JCPA’s restructuring was met with criticism from conservative commentators, with Jonathan Tobin writing it off as “redundant” and “another left-wing group.”

“The new JCPA, according to its press release, will promote ‘democracy’ (i.e. Democratic Party talking points opposing election integrity measures); the battle against ‘disinformation’ (i.e. Democratic Party talking points seeking to discredit conservatives or even non-partisan skeptics about a host of left-wing orthodoxies); ‘racial justice’ (i.e. the Black Lives Matter [BLM] agenda rooted in critical race theory that grants a permission slip to antisemitism); immigration rights (i.e. open borders and amnesty for illegal immigrants); gay rights; abortion rights; and opposition to gun rights,” Tobin wrote in December.

Speaking to eJP, Spitalnick stressed the need for coalition-building as both an end in itself but also a necessary means of ensuring the safety and representation of the Jewish community.

“We as Jews know, in our kishkes [guts], that we are safest in a society that is inclusive and pluralistic in which people’s fundamental civil rights and human rights are protected,” she said.

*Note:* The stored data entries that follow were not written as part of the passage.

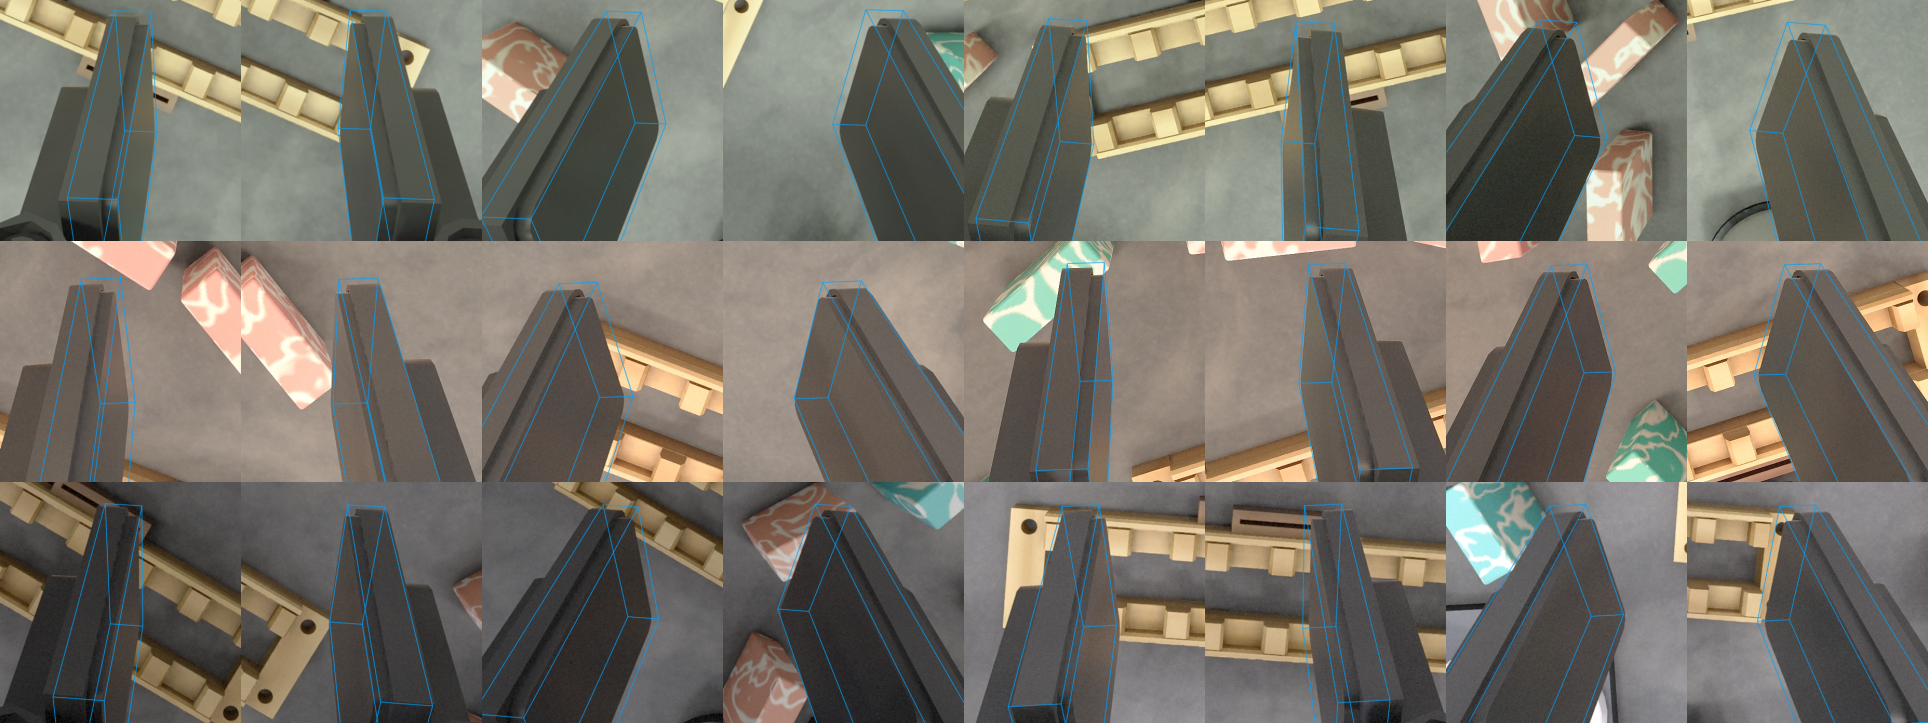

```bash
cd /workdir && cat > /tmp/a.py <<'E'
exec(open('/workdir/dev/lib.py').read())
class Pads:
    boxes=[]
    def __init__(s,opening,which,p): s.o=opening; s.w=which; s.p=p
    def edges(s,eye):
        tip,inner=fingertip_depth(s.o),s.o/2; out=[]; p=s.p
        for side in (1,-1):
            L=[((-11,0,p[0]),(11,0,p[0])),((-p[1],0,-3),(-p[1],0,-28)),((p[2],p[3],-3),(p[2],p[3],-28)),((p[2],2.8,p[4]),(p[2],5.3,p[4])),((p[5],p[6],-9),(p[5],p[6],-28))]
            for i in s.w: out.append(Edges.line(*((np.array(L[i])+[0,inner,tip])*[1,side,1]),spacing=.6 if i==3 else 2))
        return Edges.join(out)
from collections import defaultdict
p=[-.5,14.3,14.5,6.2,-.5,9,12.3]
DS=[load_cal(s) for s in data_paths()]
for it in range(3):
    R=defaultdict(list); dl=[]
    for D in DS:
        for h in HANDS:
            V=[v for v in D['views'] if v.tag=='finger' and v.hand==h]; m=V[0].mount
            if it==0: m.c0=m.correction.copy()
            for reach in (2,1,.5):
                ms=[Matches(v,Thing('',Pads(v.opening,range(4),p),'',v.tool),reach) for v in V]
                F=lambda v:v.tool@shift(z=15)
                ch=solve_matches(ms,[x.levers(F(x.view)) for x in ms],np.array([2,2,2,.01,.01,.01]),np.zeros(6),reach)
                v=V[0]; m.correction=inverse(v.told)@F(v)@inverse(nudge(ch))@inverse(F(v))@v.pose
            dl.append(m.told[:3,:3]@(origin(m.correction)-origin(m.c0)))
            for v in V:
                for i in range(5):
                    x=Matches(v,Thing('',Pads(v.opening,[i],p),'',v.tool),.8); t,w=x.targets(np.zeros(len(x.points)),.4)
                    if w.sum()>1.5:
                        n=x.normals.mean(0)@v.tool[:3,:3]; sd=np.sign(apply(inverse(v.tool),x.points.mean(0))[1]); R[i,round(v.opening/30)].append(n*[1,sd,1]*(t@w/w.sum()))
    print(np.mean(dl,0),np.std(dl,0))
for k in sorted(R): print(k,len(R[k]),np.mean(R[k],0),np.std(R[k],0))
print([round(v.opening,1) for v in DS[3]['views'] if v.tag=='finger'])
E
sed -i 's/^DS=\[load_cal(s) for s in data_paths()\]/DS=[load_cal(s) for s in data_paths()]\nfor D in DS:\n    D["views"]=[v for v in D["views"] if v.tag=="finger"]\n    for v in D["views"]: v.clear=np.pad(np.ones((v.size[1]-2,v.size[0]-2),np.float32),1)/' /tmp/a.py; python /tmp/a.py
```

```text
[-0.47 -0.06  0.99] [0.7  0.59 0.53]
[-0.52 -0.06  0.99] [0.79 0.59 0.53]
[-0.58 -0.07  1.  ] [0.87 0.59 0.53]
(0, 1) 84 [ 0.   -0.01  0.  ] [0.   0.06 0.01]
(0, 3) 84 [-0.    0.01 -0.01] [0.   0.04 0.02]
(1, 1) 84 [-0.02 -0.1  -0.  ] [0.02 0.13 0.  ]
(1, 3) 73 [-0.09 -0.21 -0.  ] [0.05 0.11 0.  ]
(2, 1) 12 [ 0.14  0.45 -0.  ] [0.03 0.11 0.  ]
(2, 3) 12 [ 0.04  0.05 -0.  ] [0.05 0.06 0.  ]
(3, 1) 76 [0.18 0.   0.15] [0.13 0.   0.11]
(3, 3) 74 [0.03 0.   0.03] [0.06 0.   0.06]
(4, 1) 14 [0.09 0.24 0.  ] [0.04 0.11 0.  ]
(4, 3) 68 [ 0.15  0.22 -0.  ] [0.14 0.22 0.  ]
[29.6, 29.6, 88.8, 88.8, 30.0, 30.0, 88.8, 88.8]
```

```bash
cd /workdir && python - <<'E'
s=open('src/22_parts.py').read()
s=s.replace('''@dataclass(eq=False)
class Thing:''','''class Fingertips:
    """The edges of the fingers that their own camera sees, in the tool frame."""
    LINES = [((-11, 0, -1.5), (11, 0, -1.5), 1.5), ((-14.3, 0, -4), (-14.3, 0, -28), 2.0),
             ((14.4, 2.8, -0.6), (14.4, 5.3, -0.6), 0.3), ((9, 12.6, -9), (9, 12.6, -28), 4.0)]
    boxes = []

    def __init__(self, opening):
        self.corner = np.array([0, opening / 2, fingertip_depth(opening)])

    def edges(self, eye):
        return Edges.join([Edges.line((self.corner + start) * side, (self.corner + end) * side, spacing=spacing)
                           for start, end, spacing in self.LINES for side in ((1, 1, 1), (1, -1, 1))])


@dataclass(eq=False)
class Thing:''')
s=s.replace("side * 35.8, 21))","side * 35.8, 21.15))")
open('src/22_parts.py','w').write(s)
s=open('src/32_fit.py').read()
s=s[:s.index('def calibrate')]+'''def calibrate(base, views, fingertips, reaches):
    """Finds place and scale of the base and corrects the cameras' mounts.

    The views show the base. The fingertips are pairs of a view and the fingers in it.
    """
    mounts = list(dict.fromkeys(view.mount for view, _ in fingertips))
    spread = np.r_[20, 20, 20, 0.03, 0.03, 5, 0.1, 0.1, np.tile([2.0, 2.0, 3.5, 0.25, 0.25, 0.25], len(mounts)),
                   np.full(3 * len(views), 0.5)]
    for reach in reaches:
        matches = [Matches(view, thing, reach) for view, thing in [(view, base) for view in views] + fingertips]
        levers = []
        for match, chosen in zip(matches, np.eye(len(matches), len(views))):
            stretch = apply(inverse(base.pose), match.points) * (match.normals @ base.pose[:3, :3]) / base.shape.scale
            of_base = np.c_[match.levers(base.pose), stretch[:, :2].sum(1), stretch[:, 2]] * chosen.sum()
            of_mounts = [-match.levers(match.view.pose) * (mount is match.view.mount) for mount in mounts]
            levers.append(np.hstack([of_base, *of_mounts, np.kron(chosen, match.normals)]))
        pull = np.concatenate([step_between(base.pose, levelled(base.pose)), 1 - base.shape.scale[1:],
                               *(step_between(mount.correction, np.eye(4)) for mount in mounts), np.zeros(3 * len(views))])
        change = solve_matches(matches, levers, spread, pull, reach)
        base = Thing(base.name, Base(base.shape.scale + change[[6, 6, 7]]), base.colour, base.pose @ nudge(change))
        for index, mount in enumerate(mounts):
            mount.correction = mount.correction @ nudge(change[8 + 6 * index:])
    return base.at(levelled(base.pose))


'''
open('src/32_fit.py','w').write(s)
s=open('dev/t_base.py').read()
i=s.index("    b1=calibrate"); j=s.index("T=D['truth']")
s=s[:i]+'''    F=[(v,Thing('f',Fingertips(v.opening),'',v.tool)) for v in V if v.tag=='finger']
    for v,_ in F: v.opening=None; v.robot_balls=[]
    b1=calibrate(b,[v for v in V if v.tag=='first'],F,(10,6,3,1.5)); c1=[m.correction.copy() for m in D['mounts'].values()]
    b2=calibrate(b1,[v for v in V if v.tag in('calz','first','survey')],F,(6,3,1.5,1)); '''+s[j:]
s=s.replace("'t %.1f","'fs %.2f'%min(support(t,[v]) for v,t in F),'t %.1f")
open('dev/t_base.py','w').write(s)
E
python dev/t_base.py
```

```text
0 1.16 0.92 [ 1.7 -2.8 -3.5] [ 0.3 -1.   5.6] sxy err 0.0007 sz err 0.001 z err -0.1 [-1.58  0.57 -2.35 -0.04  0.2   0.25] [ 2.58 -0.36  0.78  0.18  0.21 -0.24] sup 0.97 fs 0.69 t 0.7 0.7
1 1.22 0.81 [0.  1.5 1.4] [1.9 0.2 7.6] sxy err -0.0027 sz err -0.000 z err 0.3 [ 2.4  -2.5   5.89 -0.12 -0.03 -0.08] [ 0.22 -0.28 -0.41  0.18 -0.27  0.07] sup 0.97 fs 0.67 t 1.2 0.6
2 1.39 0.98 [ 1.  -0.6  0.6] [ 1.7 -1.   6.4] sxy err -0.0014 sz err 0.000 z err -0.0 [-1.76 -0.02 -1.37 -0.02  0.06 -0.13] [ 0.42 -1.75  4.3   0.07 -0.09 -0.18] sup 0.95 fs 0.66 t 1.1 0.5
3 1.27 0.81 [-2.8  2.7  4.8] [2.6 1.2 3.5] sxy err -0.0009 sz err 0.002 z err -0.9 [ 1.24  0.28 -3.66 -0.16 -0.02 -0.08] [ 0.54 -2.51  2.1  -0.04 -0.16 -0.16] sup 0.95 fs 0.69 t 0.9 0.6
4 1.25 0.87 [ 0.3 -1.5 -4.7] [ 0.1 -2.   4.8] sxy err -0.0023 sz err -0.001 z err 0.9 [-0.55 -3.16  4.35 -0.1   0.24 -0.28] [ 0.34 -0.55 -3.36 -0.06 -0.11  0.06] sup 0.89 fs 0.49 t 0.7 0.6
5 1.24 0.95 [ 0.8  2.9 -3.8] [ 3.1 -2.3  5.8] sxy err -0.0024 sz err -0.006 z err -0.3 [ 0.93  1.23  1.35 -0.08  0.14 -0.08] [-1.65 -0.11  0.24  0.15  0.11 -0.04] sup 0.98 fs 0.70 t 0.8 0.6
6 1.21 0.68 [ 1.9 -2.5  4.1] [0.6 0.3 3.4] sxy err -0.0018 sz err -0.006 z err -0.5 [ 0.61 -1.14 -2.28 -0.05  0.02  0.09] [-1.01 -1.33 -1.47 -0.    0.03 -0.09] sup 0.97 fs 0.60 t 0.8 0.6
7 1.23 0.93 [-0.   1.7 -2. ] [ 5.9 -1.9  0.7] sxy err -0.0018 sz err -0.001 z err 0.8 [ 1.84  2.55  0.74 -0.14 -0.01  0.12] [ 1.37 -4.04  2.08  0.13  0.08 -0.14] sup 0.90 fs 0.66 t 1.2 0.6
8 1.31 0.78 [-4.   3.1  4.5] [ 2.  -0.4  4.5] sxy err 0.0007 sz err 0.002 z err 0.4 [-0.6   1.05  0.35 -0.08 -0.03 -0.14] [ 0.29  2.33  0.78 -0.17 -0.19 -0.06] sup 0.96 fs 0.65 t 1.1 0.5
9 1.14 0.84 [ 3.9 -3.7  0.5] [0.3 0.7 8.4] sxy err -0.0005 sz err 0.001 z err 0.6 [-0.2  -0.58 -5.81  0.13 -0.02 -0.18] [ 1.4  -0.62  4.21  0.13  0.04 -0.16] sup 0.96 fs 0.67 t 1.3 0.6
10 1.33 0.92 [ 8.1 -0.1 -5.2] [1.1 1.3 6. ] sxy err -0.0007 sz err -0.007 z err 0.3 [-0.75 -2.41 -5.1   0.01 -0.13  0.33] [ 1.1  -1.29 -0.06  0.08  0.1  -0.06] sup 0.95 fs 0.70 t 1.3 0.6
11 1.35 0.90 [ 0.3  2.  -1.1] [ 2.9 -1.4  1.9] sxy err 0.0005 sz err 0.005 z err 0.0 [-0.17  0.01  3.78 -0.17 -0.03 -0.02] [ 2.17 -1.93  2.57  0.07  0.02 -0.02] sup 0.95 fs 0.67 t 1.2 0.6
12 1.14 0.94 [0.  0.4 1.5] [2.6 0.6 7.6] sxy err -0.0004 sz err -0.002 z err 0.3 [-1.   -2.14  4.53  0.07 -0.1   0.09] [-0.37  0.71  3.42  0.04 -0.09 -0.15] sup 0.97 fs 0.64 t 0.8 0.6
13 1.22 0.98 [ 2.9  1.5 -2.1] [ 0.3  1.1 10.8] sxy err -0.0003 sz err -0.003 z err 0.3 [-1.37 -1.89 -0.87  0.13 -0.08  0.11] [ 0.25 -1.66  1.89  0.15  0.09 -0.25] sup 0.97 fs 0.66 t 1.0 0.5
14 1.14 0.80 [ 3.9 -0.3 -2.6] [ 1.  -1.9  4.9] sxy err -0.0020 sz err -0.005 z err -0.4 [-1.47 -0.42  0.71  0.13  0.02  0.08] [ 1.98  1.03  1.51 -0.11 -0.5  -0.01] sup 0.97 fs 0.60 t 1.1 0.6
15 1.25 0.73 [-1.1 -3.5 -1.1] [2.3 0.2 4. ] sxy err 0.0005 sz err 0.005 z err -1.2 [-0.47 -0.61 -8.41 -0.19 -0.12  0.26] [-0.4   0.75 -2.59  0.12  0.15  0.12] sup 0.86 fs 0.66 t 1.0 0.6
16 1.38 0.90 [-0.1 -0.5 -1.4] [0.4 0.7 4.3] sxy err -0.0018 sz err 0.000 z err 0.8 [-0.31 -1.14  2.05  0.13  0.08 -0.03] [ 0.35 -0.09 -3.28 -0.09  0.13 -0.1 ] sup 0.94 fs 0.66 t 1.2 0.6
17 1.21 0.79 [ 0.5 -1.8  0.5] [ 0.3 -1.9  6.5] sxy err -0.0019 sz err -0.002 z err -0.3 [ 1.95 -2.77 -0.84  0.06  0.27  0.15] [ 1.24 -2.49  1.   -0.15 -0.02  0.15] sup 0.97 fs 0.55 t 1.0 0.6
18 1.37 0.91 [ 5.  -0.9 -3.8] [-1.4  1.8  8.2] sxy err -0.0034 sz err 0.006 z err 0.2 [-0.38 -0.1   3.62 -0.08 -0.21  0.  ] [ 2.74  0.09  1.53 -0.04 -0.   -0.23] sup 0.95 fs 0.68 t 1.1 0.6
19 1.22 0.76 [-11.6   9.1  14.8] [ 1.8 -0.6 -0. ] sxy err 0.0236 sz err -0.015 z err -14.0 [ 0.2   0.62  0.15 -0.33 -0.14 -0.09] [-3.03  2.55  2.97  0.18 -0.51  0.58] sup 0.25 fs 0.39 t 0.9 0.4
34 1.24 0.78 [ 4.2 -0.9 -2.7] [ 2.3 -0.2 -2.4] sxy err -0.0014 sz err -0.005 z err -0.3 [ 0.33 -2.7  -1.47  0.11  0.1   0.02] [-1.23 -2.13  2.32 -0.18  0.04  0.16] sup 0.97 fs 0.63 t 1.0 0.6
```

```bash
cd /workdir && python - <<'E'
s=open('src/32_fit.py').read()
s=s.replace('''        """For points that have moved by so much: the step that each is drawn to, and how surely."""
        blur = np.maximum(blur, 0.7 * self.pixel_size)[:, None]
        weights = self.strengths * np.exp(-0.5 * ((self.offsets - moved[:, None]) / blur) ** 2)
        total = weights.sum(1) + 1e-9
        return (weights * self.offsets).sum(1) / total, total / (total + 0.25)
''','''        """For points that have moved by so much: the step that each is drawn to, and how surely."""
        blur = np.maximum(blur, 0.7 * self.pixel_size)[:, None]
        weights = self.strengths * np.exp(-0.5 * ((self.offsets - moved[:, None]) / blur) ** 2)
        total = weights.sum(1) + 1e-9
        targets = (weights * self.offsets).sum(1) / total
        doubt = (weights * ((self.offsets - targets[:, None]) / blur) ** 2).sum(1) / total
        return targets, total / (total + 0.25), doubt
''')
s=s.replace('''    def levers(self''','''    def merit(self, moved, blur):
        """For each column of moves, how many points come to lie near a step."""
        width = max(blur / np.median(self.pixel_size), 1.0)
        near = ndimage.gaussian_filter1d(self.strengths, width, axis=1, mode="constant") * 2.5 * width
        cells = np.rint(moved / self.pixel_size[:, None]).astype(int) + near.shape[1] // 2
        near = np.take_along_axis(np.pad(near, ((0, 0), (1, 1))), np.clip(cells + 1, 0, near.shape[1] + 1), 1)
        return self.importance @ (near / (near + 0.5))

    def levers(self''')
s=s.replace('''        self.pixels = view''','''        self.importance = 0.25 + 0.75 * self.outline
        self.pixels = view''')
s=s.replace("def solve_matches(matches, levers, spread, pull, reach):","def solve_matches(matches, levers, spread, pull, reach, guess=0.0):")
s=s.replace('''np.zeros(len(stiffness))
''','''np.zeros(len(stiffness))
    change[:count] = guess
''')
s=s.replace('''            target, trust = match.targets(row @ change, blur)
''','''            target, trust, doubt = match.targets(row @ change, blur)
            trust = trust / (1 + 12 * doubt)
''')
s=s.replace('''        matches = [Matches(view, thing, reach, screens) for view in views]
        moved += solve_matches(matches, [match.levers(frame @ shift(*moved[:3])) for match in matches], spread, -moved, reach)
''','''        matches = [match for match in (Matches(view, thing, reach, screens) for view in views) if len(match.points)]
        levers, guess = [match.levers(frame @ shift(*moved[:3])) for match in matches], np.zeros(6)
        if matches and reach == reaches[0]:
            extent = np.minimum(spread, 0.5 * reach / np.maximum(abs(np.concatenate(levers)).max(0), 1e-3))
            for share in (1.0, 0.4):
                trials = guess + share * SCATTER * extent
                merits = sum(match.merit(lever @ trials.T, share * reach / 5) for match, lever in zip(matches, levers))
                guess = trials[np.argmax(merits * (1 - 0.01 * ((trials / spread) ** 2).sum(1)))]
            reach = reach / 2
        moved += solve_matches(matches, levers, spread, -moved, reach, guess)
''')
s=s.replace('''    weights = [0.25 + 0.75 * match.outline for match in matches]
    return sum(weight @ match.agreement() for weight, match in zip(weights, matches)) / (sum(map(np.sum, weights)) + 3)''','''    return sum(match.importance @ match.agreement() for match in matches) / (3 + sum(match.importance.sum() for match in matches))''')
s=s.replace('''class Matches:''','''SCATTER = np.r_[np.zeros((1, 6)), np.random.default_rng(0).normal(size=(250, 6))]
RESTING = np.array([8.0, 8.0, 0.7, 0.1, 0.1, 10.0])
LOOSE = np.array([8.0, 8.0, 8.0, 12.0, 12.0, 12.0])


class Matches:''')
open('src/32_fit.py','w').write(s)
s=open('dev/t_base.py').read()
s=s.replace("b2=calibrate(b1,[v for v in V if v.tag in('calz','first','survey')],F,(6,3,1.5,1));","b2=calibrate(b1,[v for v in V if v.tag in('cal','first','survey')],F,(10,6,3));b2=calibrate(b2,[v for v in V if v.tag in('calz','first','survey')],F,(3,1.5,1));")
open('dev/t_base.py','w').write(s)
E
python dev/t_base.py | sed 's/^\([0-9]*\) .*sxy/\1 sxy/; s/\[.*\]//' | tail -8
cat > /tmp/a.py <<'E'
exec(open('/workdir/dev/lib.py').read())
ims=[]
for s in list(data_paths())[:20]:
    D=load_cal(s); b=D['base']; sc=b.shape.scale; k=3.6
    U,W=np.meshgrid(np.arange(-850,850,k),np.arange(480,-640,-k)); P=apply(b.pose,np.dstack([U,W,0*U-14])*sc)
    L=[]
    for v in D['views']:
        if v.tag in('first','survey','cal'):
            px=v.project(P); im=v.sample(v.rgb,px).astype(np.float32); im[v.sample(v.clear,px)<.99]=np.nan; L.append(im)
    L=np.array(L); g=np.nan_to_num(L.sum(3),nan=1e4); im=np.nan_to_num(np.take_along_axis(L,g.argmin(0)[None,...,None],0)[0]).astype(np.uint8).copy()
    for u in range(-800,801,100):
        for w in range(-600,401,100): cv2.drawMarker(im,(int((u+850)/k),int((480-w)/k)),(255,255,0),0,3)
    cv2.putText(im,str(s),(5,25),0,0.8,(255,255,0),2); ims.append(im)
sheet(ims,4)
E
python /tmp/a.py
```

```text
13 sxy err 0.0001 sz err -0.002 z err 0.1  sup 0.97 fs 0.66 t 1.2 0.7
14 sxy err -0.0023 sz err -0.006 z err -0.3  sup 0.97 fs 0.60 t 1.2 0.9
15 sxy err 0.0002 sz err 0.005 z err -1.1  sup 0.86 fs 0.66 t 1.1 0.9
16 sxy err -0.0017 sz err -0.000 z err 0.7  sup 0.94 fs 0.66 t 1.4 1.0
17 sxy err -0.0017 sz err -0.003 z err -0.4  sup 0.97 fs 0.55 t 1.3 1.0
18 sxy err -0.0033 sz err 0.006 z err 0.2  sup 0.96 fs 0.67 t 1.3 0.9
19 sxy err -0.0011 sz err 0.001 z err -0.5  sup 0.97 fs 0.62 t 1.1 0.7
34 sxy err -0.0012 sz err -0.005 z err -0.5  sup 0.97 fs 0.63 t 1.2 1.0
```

Spitalnick told eJP this week that JCPA’s fight against extremism would include combatting antisemitism but would not be limited to it. “We’ll be not only fighting antisemitism at a moment when we’ve seen horrific levels across the country, but fighting bigotry and discrimination of all forms, both because that impacts the Jewish community in many ways, in terms of Jews of color, LGBTQ Jews, immigrants, and refugee Jews, and also because we know again that Jewish safety requires the safety of every community, much like the safety of those communities requires the safety of the Jewish community,” she said.

Spitalnick, whose background is in fighting white supremacists, said that this would be her focus at JCPA as well and said she wouldn’t give in to “false equivalences” about the threats posed by far-left antisemitism, though she added that she would not turn a blind eye to such instances.

“It means calling out the white supremacist conspiracy theories that have become normalized in our politics. And it means calling out the Mapping Project in Boston, which specifically leaned into anti-Israel criticism as a way to further antisemitism,” she said, referring to an interactive map created by BDS activists identifying different organizations and institutions in the city that it connected to Israel, which was widely seen as antisemitic.

“But it also means recognizing that sometimes there are false equivalences that are gone in those conversations and not falling prey to them. Antisemitism can exist in different forms, it can exist across the political spectrum, it can exist separate from the political spectrum, but it doesn’t change the fact that we are also dealing with a particularly violent threat when it comes to far-right anti-democratic extremism in this country,” she said.